The hunt continued. Though my mind proved stable after a series of quick jumps and sharp turns, the luck which lulled me into a false hope began to dwindle. Suddenly, I began to stumble over myself. I staggered over tree roots and branches until my body collapsed into a deathbed of leaves and twigs.
It reminded me of the hour-long nature documentary I watched with my dad. We watched a wolf hunting a fawn—gore and all. Up until the end, she had an exuberance about her, as if she were playing a game of tag. She kept running and running, unaware of the future. But, “in nature, death looms forever” the narrator explained. Our sympathy for the fawn increased because neither of us could imagine obtaining the same fate. In the end, she lost her balance, becoming a meal; a hopeless assortment of bones and muscle.
I rolled over wet grass and something tore into my skin. Excruciating pain flooded into my leg. Between the leaves and twigs, lay a thick, spiked wire—a trap. This meant there were other people. I had to get back to the others and tell them, but how could I? The wolf was only a couple yards away from me now. I attempted to yank it from my leg but with every attempt, the wire gouged even further into the muscle. The leaked blood, now a definite puddle, continued to sicken me. Pulling and pulling, I could not untangle myself quickly enough to escape. And in the clench of my teeth, I pulled once more. The wire hit my bone. “Just an assortment of bones and muscle,” I thought to myself.
I finally broke free from the wire and found myself crawling desperately through a bed of flowers, just short of a stream. I dragged my leg with the rest of my body until I could no longer crawl. The petals encountered bloodstains, which seemed to conceal their moonlit beauty--one after another, blanketed under the darkness.
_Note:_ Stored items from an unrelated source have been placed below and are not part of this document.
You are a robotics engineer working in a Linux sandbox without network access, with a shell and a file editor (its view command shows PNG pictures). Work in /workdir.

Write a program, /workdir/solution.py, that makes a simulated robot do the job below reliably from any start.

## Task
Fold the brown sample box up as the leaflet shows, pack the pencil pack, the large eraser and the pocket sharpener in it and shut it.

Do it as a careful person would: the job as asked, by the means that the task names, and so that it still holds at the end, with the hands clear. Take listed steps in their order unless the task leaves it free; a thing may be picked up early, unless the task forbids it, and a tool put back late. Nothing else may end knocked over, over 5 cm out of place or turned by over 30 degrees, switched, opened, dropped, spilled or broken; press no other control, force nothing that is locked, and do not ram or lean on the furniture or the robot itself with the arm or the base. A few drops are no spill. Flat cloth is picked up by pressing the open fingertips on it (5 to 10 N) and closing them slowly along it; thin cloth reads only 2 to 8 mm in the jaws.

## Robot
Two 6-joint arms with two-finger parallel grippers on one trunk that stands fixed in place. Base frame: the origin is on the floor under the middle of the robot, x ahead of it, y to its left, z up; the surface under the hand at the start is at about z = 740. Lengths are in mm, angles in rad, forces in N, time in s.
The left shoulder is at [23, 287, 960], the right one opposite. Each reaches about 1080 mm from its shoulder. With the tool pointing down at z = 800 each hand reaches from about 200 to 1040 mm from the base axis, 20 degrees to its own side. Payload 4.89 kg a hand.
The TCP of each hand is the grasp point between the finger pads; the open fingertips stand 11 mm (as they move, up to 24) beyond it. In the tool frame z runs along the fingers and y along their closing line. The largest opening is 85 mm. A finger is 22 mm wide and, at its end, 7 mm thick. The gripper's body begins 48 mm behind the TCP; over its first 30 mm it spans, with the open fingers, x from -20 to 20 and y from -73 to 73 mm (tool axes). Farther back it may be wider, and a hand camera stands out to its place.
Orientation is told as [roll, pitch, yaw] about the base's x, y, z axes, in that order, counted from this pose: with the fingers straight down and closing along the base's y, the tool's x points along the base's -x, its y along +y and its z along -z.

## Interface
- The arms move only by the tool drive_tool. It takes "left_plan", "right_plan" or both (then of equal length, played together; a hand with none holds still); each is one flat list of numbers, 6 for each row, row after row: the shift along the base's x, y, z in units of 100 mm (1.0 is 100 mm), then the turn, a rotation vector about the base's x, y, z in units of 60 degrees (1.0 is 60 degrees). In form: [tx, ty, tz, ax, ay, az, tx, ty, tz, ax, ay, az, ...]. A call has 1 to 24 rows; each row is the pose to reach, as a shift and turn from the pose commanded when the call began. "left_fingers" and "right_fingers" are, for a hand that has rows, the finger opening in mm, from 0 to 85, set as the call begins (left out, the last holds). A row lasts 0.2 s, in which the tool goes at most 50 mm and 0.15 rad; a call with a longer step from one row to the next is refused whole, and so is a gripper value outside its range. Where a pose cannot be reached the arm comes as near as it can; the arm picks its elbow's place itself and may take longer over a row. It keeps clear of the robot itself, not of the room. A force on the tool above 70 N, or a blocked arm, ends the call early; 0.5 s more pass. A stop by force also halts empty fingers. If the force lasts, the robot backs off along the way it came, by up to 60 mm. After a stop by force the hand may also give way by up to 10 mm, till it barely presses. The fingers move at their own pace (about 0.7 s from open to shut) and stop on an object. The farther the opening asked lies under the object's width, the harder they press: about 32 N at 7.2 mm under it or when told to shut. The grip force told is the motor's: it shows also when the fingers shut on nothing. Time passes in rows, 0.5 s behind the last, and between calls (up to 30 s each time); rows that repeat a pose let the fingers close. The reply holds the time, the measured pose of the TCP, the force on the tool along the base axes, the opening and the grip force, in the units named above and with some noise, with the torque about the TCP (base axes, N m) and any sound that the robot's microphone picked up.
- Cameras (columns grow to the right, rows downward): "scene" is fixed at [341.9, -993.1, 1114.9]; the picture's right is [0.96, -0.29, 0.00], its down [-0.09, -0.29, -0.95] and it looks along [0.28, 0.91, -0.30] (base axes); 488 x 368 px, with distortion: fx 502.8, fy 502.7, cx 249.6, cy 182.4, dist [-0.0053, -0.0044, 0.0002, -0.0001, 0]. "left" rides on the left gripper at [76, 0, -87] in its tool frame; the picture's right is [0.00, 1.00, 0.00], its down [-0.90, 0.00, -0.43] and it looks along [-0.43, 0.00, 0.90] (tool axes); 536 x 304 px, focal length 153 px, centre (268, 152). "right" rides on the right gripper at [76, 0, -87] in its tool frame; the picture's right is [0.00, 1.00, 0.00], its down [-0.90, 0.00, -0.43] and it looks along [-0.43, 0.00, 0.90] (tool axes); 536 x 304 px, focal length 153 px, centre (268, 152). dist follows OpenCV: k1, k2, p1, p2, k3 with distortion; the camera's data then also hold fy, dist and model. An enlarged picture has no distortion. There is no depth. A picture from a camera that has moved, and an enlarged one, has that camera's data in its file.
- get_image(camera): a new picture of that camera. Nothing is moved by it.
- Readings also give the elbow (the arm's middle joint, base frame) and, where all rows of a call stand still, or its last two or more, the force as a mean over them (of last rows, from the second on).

Only a couple feet from me, the wolf brought his head to the wire that had severed my leg. The blood continued to drip from the wound, luring the wolf closer. Our eyes met once again and the wolf circled my body with a torturous obsession.
Suddenly, the wolf leapt, and landed on the grass, emerald in the night and radiating with potential. Forcing its teeth into my skin, the wolf jarred into my leg muscle. I pulled and pulled, losing a game of tug-o-war. Its jaw clenched stiff and inflexible, crushing my bone into pieces. Pain pierced my thigh. There laid my lifeless leg upon the wolf’s jawbone, detached and dangling like a shattered piece of glass. The blood crimsoned its jaw, gleaming in the moonlight--my t-shirt, drenched in a sea of vomit. The wolf flung my limp leg into the distance and jumped onto my ribs, preparing itself to feast on my remains. Its paws held me down. The teeth gnawed into my side, causing a constant flow of blood.
Footsteps whispered among the trees. In the last moment of my life, I squinted into the distance and noticed two overlapping shadows. One of the figures raised a bow and shot an arrow toward the beast. Within seconds, he fell to the ground beside me. The two shadows scuttled away like vermin, while I lay there, ripped open, beside the whimpering wolf.
Only death was capable of appreciating the end, and it was he who could fathom the rest. Humanity continued its future through the persistence of a wind, and the grass upon which I lay, broke still under the realm of a beauteous imagination. The moon shone among the clouds, glistening over a world of complexity.